The last few months have seen a notable shift in the inflation outlook: "Home sales fell and industrial output grew at the slowest pace in a year, adding pressure for measures to support growth in the world's second-biggest economy."

The same article quotes Chang Jian, an economist at Barclays Capital in Hong Kong, who says that tentative monetary easing is already underway, citing government support for small businesses and low-cost housing projects. He believes that more "aggressive" loosening would depend on further declines in inflation and growth.

"On the evidence of October's loan data, an easier monetary stance, with the banks pushing a few more loans out the door, is already underway. But with continued concerns about inflation, a more substantial shift toward stimulus is not on the agenda."

Caroline Maurer, co-fund manager, Henderson Horizon China fund agrees that monetary policy is likely to continue to become more accommodative: "For instance, policies to support small and medium-sized enterprises (SME) sectors have improved investors' sentiment towards China lately.
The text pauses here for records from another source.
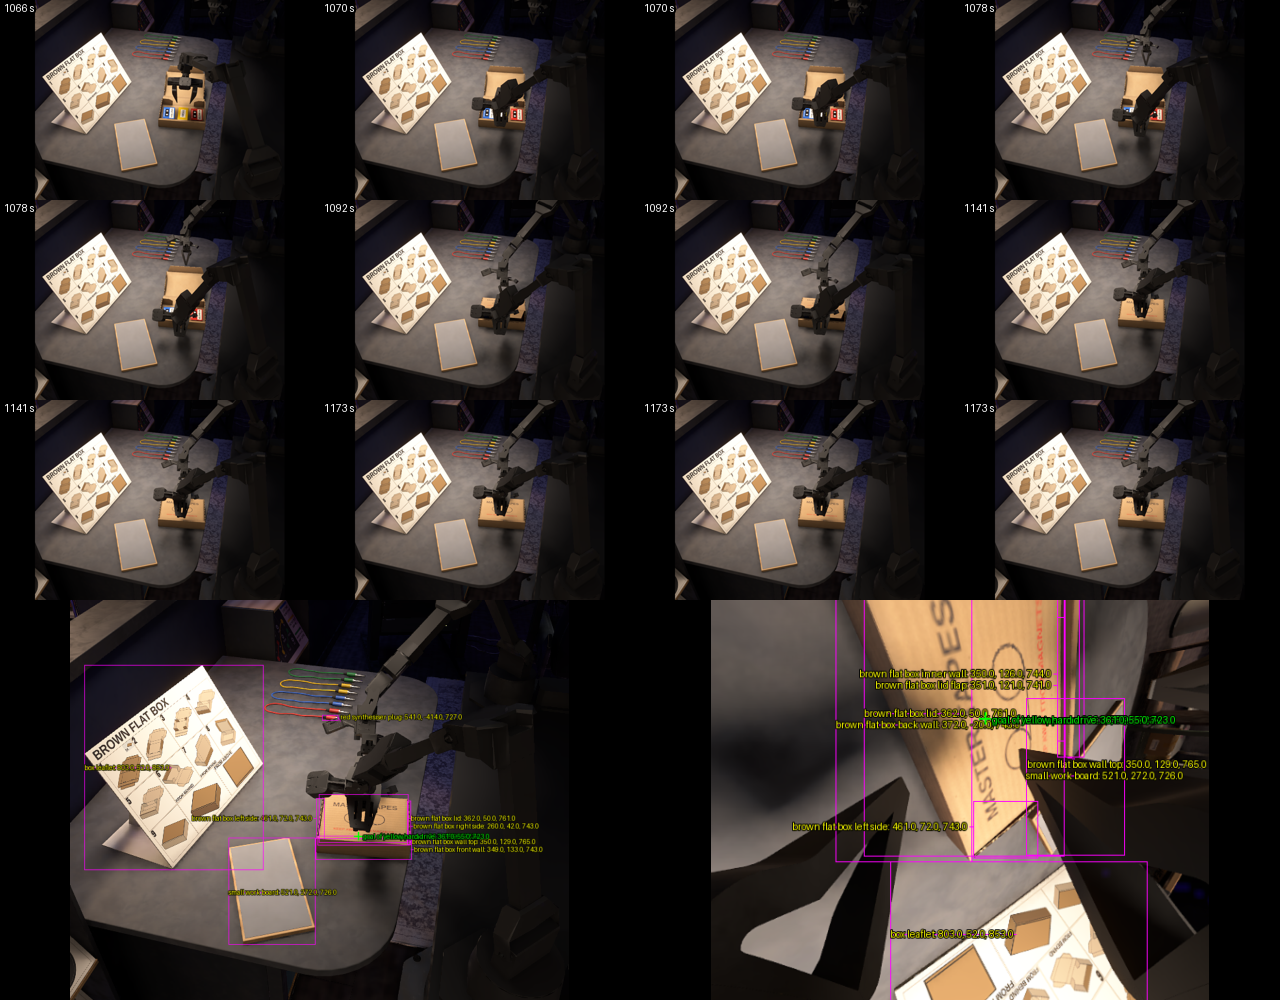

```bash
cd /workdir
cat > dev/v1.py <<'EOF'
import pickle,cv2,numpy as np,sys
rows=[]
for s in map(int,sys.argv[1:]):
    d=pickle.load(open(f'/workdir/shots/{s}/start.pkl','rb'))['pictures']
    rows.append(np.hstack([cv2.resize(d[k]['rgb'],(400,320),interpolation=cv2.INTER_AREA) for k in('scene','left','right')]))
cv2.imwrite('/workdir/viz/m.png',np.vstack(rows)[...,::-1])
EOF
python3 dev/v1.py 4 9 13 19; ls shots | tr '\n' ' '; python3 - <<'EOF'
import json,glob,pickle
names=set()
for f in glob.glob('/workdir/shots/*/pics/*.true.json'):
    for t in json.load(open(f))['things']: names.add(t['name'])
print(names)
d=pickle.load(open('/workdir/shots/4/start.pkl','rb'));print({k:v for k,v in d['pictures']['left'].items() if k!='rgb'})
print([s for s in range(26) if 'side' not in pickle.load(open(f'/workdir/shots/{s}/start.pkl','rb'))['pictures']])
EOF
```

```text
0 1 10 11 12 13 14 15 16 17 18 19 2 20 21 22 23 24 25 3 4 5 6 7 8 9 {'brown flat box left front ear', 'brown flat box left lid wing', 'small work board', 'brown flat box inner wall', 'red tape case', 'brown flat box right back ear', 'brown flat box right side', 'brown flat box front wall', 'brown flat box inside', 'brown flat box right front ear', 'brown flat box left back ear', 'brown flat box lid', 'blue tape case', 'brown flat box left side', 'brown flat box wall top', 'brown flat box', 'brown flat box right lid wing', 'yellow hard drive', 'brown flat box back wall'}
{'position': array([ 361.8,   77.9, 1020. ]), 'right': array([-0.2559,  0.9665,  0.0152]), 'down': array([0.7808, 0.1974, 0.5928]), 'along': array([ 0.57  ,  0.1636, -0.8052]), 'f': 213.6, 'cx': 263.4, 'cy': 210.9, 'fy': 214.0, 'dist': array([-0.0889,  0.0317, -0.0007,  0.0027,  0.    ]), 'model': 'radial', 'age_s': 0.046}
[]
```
Furthermore, China's fiscal strength (China fiscal revenue was up 28% year to date) puts them in good stead to support economic growth thorough social housing and subsidies on selected consumer goods and services, among other initiatives, if the global slowdown becomes more apparent." 

Virginie Maisonneuve, manager of the Schroder International Alpha fund, believes that investors are still taking the threat of a Chinese slowdown too lightly: "The tap was turned off after the stimulus policies of 2009. In doing so, small and medium sized business have struggled to gain access to credit. Property sales may have fallen, but prices have remained high.

"The situation in Europe poses a big question for Chinese policymakers. A recession in Europe could have a large impact. They will want to judge this impact before making any significant moves on monetary policy."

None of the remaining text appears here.